バラナシ編

サールナート
 昨夜は蚊取り線香のおかげでよく眠れた。
今日も元気に朝飯を食べホットシャワーを浴びる。
今日はサールナート(*11)に行ってみようと思った。
そして犬も歩けばリクシャーマンに当たる。
今日もまたサイクルリクシャーでGOだ。
但しこのリクシャーマンはとてもおしゃべりだった。
今までの経験上、おしゃべりなリクシャーマンほどろくな奴はいない。
こいつもそうだ。
時々後ろを振り返り
「ち●こ、ま●こ好きか?」とか
「インド人の女は好きか?」
「紹介してやるよ。若い方がいいか?12歳・13歳だ、どうよ?」
「ジキジキ(*12)って何か知ってるか?」
と、相当なジキジキマンだった。

僕はことごとく無視した。
お前はただ前見て走ってろ!!
気まずい空気が流れ男は話を変えてきた。
「お土産は買ったか?ムスリムの店に連れて行ってやるよ。」
結局はそれだ。僕は大きな声で
「NO!」と一喝した。
どうだ、参ったか。
結局あまりに取り付く島がないので彼も余計な事をするのは諦めたようだった。

サールナートにはかなりの時間がかかった。
とてものどかでいいところだった。
奥のほうには奈良公園を思わせるような鹿が沢山いて、子供が鹿用の餌を売りにきた。
今度の子供もまた違った表情を見せた。 初めは高い値段から始まったのだがいらないとはねつけるとすがる様な目でどんどん値を下げてきた。 そして最後には1Rsになってしまった。買った僕も少しかわいそうになるぐらい安い。
そのかわり僕は少しバナナを与えた。おいしいと言って喜んで食べていた。



サールナートにて。遠くに見えるのがダメーク・ストゥーパ。ストゥーパとはもともとブッダの遺骨が収められたもので日本の卒塔婆はこれに由来する。
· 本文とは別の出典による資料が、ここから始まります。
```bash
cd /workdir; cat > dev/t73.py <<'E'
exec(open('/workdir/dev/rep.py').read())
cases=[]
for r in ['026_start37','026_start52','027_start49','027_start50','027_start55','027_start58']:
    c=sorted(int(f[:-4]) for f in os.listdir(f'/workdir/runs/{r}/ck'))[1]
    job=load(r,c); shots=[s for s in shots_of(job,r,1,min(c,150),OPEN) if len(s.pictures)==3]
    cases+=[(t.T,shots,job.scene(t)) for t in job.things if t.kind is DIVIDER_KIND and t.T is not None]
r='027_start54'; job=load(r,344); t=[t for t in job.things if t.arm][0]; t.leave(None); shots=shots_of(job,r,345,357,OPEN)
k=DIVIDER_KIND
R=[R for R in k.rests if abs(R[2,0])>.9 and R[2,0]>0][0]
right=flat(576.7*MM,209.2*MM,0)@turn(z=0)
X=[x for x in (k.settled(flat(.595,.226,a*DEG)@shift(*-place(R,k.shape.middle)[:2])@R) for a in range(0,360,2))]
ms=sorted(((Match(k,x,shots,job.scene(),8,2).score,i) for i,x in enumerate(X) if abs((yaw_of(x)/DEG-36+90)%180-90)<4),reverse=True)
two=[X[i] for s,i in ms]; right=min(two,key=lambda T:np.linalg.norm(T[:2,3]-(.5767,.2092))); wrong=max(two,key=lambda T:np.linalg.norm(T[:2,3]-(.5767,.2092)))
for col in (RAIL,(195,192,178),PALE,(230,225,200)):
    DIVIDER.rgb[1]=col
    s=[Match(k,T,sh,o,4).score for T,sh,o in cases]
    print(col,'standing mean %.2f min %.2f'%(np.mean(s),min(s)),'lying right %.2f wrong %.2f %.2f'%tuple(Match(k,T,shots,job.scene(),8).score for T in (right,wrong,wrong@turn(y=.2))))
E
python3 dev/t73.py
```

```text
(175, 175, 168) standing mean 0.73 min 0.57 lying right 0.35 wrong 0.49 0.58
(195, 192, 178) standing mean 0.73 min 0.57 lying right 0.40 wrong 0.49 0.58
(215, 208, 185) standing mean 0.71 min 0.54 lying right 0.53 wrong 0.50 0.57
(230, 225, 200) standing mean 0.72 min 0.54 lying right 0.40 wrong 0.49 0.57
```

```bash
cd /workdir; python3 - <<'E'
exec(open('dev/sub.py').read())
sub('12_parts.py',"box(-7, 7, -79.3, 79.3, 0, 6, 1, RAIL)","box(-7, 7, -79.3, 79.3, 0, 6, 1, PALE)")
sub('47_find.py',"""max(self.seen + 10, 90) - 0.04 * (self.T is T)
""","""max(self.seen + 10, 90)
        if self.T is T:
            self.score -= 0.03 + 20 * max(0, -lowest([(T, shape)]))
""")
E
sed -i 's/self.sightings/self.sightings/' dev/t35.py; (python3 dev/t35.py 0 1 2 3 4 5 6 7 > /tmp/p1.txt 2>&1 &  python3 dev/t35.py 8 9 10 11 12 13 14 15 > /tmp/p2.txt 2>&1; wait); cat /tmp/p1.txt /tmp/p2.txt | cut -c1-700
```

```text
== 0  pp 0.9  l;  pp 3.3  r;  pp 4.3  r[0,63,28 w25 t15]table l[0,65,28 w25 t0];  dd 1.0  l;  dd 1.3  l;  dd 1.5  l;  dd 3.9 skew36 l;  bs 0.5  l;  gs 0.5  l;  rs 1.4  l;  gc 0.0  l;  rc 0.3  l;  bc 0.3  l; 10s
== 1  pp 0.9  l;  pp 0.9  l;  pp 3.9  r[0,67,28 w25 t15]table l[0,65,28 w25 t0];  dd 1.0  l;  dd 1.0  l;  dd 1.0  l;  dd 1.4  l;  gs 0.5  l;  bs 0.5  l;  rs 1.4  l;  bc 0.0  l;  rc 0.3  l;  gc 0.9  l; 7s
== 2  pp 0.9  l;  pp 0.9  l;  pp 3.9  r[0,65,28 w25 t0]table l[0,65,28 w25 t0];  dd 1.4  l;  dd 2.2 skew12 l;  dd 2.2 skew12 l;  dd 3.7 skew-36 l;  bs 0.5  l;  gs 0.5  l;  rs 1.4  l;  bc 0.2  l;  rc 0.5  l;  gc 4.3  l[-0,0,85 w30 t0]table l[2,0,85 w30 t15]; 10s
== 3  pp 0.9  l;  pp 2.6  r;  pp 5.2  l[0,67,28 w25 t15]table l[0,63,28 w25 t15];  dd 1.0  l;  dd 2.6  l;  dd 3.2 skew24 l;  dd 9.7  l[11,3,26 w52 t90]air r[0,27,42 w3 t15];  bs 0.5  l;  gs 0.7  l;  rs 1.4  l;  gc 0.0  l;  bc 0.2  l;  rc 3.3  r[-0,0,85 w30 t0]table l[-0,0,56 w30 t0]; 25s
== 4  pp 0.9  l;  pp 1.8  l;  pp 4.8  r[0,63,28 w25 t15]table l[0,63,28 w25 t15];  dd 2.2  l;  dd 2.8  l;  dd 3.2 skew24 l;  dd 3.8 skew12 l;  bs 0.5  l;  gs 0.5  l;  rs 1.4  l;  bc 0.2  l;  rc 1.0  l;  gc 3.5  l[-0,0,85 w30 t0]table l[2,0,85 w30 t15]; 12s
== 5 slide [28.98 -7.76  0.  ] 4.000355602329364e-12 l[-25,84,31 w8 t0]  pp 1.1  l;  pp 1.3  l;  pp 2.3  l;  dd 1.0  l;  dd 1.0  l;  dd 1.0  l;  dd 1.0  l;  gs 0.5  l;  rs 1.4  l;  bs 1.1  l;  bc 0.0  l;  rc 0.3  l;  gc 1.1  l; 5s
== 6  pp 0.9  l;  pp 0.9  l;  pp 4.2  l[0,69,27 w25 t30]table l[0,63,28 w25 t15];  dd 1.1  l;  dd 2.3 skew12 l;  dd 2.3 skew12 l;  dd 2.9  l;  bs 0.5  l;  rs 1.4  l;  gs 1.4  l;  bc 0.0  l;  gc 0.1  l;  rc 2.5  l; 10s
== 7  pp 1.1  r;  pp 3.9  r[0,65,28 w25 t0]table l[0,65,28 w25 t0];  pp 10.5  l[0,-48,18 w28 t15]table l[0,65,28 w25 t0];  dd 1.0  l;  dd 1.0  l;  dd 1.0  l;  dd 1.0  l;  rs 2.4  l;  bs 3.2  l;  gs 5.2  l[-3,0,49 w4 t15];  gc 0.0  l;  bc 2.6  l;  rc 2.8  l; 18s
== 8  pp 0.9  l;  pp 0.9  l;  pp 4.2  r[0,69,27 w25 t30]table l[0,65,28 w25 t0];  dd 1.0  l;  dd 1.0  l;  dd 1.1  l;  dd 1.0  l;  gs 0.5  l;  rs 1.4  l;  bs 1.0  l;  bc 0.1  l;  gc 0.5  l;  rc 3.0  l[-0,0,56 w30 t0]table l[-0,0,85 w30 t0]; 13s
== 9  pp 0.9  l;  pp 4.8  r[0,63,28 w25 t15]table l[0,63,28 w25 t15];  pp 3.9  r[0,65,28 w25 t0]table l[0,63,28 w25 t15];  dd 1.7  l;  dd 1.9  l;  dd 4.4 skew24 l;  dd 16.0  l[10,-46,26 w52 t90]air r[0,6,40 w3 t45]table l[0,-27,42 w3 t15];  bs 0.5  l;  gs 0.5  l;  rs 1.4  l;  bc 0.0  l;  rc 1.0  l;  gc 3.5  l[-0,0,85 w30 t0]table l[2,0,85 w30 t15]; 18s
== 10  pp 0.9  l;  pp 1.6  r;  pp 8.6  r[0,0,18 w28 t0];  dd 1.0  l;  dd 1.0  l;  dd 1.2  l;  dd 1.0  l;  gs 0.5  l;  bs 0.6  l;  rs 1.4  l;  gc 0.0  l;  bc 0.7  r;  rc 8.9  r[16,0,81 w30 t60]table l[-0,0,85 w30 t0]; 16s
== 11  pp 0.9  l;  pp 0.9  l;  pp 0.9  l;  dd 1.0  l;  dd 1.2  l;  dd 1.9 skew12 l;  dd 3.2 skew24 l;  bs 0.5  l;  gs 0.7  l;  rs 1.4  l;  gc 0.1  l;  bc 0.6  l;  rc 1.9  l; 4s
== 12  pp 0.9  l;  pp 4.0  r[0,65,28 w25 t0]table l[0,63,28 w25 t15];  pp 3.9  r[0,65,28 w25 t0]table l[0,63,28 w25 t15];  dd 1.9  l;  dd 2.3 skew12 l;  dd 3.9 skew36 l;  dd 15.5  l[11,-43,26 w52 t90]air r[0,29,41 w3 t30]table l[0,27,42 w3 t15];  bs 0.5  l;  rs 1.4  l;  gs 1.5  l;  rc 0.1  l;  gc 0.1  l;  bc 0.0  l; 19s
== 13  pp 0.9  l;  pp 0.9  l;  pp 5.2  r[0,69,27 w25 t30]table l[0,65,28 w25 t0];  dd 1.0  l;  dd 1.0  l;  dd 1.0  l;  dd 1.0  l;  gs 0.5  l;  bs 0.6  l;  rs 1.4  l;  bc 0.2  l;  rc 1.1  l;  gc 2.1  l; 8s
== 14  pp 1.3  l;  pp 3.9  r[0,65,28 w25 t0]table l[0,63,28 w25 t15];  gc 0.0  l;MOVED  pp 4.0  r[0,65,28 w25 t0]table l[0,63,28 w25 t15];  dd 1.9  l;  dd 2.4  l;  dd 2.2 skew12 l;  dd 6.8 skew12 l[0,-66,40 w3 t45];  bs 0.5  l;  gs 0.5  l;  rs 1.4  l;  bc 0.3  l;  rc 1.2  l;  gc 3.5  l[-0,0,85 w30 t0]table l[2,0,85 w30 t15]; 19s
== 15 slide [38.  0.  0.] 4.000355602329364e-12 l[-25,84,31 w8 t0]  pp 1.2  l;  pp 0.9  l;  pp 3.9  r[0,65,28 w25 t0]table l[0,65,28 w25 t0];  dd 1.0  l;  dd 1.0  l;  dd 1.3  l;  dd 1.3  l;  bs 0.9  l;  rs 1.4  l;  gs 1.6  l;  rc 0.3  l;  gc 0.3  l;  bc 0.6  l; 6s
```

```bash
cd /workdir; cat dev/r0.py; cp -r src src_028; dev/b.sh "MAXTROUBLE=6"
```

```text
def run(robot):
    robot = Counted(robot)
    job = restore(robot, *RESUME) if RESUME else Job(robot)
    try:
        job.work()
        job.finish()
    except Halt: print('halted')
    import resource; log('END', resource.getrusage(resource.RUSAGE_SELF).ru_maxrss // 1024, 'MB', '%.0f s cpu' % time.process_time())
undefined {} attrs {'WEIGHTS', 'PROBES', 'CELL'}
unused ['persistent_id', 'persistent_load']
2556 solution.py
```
サールナートから出ると目の前にオートリクシャーが止まり3人の韓国人が降りてきた
「アニョハセヨ」
僕を韓国人と思ったらしい。
3人は見るからに大学生と言う感じだった。
彼らとは行動を共にしたわけではないがこの先2度も再会することになる。

 帰り道、僕は目的地手前でリクシャーをいきなり降り、手早く料金を手渡して逃げた。
後ろから怒声が聞こえるがもう関係ない。
僕もリクシャーの扱いに慣れてきたようだ。

(*11)サールナート:ブッダが初めて説法したところ。
(*12)ジキジキ:こっちの言葉でセックスの事。